The madarsa does not have a playground, so the morning prayer in Arabic is recited by a group of girls on the mike in the Principal’s office; it plays on speakers in the classrooms.
With 1,200 students and about 40 teachers on its rolls, this madarsa, like hundreds of other such schools in Uttar Pradesh, let out a sigh of relief when earlier this month, the Supreme Court (SC) upheld the constitutional validity of the Uttar Pradesh Board of Madarsa Education Act, 2004, which provides the framework for their functioning.
In March, the Allahabad High Court had struck down the Act, saying that it violated the principles of secularism wherein the State must not identify with or favour any particular religion. The HC ruling had come like a death knell for the 16,000-odd madarsas of Uttar Pradesh, leading to much consternation in the Muslim community.

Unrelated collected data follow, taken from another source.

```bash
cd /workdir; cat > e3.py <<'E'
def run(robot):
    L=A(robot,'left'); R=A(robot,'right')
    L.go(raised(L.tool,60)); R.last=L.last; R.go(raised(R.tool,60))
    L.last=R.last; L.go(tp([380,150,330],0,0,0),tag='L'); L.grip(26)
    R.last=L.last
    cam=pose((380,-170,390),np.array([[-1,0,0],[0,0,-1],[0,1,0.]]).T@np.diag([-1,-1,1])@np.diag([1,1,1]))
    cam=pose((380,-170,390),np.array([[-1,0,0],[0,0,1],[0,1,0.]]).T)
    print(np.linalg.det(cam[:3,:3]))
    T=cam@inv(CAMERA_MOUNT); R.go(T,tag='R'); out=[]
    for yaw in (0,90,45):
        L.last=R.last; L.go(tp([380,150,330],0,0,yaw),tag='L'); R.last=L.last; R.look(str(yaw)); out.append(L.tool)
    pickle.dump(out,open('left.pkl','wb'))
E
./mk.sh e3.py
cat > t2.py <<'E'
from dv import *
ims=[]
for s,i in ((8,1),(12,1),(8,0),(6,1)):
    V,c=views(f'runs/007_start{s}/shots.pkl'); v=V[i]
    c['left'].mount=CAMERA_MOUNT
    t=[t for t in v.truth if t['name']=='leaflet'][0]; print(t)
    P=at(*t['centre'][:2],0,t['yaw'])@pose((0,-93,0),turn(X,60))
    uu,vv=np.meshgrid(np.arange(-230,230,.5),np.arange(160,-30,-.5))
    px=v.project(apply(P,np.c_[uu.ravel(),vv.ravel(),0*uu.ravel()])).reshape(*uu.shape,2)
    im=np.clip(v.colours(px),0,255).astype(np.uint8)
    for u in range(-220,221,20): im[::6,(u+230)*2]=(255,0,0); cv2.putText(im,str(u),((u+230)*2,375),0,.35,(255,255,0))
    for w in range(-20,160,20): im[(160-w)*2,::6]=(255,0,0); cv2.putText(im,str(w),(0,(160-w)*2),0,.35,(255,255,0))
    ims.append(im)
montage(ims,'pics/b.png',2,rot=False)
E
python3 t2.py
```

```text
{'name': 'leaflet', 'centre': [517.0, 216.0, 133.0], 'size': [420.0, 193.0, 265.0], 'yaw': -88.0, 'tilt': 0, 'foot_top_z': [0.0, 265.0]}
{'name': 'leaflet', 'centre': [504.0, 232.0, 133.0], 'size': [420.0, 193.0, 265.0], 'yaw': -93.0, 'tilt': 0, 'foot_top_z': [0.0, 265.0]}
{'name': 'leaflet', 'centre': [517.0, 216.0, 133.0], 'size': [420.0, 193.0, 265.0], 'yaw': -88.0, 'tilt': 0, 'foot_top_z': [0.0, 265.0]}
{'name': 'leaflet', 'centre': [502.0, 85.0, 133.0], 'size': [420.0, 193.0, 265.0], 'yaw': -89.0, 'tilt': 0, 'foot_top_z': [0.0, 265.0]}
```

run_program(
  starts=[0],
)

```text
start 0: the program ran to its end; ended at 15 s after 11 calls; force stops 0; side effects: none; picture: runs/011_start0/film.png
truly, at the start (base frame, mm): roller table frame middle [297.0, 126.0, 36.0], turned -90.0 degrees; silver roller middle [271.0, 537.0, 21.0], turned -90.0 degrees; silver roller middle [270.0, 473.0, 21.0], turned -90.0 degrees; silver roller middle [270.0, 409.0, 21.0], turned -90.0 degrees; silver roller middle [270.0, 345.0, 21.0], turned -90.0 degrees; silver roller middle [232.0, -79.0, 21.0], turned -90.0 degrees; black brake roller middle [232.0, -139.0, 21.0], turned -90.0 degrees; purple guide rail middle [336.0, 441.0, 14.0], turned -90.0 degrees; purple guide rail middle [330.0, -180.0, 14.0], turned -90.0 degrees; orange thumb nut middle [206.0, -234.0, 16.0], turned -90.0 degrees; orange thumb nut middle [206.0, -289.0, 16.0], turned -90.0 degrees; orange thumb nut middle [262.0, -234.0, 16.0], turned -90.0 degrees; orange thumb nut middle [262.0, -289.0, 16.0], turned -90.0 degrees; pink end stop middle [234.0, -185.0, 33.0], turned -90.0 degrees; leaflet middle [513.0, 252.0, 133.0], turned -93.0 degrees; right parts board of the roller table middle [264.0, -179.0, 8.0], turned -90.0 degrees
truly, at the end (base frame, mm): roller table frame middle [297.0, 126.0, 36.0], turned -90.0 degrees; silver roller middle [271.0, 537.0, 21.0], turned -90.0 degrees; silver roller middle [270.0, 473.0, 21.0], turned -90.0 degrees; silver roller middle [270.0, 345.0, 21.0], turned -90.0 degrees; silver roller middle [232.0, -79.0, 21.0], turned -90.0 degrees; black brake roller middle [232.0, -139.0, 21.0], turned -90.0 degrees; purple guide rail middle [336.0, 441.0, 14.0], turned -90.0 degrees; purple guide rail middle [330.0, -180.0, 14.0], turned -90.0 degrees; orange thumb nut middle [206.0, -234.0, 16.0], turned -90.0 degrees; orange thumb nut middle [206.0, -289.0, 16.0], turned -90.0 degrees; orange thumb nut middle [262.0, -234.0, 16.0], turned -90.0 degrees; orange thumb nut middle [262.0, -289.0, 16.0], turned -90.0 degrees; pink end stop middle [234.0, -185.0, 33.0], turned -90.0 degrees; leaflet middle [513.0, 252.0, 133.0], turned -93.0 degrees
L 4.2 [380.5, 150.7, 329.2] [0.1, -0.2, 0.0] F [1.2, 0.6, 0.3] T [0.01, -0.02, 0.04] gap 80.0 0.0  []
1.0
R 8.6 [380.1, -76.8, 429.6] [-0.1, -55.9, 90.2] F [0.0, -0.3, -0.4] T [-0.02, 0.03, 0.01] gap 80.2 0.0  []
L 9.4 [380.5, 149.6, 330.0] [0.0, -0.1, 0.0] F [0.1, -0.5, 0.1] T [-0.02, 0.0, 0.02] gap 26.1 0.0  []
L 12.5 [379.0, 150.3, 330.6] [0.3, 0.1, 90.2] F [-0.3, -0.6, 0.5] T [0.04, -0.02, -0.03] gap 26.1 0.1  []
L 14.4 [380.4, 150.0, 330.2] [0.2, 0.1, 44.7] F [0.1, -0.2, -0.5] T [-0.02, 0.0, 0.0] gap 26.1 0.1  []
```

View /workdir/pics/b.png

However, the SC has held that minority institutions like madarsas have the right to provide religious education and manage their own administration, but they must not compromise on quality education. The latter part is the kicker. As the matter played out in the courts, shortcomings in the standard of education provided in madarsas began to be revealed.
The legal focus on the lack of quality education in madarsas has served to intensify a growing sentiment within the community that if the madarsa system is to survive and provide some religious teaching to Muslim students, modernising their curriculum is the only way forward.
The pressure to do so is not only from the court and the government; the community itself is forcing the hand of the clergy that has resisted the introduction of modern education in madarsas, fearing that it would lead to compromised Muslims.
More and more Muslim parents are shunning neighbourhood madarsa and opting to send their wards to regular schools. Most drop out after Class V and join mainstream education.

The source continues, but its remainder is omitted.